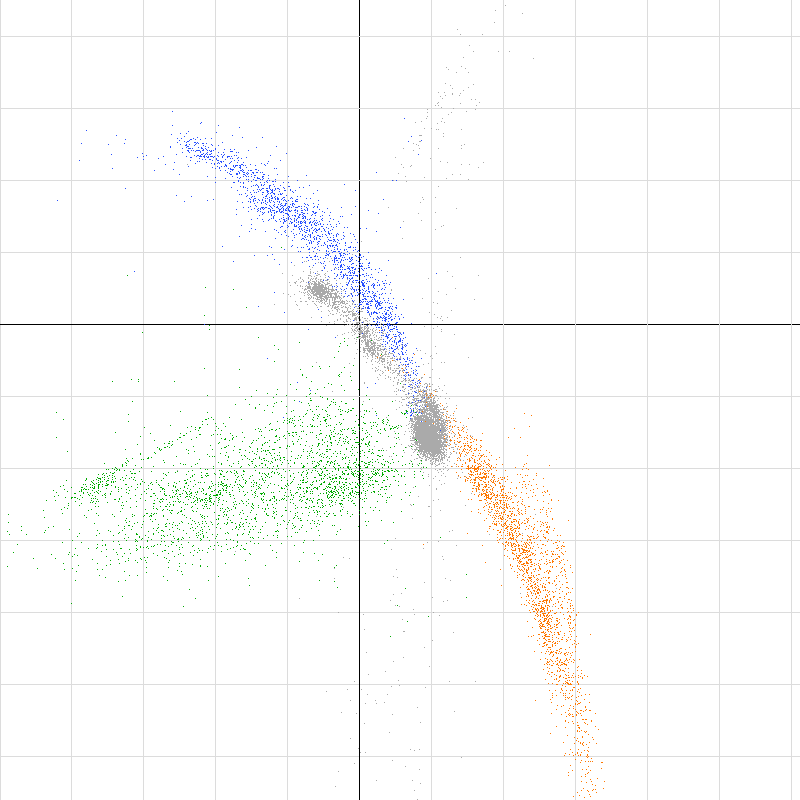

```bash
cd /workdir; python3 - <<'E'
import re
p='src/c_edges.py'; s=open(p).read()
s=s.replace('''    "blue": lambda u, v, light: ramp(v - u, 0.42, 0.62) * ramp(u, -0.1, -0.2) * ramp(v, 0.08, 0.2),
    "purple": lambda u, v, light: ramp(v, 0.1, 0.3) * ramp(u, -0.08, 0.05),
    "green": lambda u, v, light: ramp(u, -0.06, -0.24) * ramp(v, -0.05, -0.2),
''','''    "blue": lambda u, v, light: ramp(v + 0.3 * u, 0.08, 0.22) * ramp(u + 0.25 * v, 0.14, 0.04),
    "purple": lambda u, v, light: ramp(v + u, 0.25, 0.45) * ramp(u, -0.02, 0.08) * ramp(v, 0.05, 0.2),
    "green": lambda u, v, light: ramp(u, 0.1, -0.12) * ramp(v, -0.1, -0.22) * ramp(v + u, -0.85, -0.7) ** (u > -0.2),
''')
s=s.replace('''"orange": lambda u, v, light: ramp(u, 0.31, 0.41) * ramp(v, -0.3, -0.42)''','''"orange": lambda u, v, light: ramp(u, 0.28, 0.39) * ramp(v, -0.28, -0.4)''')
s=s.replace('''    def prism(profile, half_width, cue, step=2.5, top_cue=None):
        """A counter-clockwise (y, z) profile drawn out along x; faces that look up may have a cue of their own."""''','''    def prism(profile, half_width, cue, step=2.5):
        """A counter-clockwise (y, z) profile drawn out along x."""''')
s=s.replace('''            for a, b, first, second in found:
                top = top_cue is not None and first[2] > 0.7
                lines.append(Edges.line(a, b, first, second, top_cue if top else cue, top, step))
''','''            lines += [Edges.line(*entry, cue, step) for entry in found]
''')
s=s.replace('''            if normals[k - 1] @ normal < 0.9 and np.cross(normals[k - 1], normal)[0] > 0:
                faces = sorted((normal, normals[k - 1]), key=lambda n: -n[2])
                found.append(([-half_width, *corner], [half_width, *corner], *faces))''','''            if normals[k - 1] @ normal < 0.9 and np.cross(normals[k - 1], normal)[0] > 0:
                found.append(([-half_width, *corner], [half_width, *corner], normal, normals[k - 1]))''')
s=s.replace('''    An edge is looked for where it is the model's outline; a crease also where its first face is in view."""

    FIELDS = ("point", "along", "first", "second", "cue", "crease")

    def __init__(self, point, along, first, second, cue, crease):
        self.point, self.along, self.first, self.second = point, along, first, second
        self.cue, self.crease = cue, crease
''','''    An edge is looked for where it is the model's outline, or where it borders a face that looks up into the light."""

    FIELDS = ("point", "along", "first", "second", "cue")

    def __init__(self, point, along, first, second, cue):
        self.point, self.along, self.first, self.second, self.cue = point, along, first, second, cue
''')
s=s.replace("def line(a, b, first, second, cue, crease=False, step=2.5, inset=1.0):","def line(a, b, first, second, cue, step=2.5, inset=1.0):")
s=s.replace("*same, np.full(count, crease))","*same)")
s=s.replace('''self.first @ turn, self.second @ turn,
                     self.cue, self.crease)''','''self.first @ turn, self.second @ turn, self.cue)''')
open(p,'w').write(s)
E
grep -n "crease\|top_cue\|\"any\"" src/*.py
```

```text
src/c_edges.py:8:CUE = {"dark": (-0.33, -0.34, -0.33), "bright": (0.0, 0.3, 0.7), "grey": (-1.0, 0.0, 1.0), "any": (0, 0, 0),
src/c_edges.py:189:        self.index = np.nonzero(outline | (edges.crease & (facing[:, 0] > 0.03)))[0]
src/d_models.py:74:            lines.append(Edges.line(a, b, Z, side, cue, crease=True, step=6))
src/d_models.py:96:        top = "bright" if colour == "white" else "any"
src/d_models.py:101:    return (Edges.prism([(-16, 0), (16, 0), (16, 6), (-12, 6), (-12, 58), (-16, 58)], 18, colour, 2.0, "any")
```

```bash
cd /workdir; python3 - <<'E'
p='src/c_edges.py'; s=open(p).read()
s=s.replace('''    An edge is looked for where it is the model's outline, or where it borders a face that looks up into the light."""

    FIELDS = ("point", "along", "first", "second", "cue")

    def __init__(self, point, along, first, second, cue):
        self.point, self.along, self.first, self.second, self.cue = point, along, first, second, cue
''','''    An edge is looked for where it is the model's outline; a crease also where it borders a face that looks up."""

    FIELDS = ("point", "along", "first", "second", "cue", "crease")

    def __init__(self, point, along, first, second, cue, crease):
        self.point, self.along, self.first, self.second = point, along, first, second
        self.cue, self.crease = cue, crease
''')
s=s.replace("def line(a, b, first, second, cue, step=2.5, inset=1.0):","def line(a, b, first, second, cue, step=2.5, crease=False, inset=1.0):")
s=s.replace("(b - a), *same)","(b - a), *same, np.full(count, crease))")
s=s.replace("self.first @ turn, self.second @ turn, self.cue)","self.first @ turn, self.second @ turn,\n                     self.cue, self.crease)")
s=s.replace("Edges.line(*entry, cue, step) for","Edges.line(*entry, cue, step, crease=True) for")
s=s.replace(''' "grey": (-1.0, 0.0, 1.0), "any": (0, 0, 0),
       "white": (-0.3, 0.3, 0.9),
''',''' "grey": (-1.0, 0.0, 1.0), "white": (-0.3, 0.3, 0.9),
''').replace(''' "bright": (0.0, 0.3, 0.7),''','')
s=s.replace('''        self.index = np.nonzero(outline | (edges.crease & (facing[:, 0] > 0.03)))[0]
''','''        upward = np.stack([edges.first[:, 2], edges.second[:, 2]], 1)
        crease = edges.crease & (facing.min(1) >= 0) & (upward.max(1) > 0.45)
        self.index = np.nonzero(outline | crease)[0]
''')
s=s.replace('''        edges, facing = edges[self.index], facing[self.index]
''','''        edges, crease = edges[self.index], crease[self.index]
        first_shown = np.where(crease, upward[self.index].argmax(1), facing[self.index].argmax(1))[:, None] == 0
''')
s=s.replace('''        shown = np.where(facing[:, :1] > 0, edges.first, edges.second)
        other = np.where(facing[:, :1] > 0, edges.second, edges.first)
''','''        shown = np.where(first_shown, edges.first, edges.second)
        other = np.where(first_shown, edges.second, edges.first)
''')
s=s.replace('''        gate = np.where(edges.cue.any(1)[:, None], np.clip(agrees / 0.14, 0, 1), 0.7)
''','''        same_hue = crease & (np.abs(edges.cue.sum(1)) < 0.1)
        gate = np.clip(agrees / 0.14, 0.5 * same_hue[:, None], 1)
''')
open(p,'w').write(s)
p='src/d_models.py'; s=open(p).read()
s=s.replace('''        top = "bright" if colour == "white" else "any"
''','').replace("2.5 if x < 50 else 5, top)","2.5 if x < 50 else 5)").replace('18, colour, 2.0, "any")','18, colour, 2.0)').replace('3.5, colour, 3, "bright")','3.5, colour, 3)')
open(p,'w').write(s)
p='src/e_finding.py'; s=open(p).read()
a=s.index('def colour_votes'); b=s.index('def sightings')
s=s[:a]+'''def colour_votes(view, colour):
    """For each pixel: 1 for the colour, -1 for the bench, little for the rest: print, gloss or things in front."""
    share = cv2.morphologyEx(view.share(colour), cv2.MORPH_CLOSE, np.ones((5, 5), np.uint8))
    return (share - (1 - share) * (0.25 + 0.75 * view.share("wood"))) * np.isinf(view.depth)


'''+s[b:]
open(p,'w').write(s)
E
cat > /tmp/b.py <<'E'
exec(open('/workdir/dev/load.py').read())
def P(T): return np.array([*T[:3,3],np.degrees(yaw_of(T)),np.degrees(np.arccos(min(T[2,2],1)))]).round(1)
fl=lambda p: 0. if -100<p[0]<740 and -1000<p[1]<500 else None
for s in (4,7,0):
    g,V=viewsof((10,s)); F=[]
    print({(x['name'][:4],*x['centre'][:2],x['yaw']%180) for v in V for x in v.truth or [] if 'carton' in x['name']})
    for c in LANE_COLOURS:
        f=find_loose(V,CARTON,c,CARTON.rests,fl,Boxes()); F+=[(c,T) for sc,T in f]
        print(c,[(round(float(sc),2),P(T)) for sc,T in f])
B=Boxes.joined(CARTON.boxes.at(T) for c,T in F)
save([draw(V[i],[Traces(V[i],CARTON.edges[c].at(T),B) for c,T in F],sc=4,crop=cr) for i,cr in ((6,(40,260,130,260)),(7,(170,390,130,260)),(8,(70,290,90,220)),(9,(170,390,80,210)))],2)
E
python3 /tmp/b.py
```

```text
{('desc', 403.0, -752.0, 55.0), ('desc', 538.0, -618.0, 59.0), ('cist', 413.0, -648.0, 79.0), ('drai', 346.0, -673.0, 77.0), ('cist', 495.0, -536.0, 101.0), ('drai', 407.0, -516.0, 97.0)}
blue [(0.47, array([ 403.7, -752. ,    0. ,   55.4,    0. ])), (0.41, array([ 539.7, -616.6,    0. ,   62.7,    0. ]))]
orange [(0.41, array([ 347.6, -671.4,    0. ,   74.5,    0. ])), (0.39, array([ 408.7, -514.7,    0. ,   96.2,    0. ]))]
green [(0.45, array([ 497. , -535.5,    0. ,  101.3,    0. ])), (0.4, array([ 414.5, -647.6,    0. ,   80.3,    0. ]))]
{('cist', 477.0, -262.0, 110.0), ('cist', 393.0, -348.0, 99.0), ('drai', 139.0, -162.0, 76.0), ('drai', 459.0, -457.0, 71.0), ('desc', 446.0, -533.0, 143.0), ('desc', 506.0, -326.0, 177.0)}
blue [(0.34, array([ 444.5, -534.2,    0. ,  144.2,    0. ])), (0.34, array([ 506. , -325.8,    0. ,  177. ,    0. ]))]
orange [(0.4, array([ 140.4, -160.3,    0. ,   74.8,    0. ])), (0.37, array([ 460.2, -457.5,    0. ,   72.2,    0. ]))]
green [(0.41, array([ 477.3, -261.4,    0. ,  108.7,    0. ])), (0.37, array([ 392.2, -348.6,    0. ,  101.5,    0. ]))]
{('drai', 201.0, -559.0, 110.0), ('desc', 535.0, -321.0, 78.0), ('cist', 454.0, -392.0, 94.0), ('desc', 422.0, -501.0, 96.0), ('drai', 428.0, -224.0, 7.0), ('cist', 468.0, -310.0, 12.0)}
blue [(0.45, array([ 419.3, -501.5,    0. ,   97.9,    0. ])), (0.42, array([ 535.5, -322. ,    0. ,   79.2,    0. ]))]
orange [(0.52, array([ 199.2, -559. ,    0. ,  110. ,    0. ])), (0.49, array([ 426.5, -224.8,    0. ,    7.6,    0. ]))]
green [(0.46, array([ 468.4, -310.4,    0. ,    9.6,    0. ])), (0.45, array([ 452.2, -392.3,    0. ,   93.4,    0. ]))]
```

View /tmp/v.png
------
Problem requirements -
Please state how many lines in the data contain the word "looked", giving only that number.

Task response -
4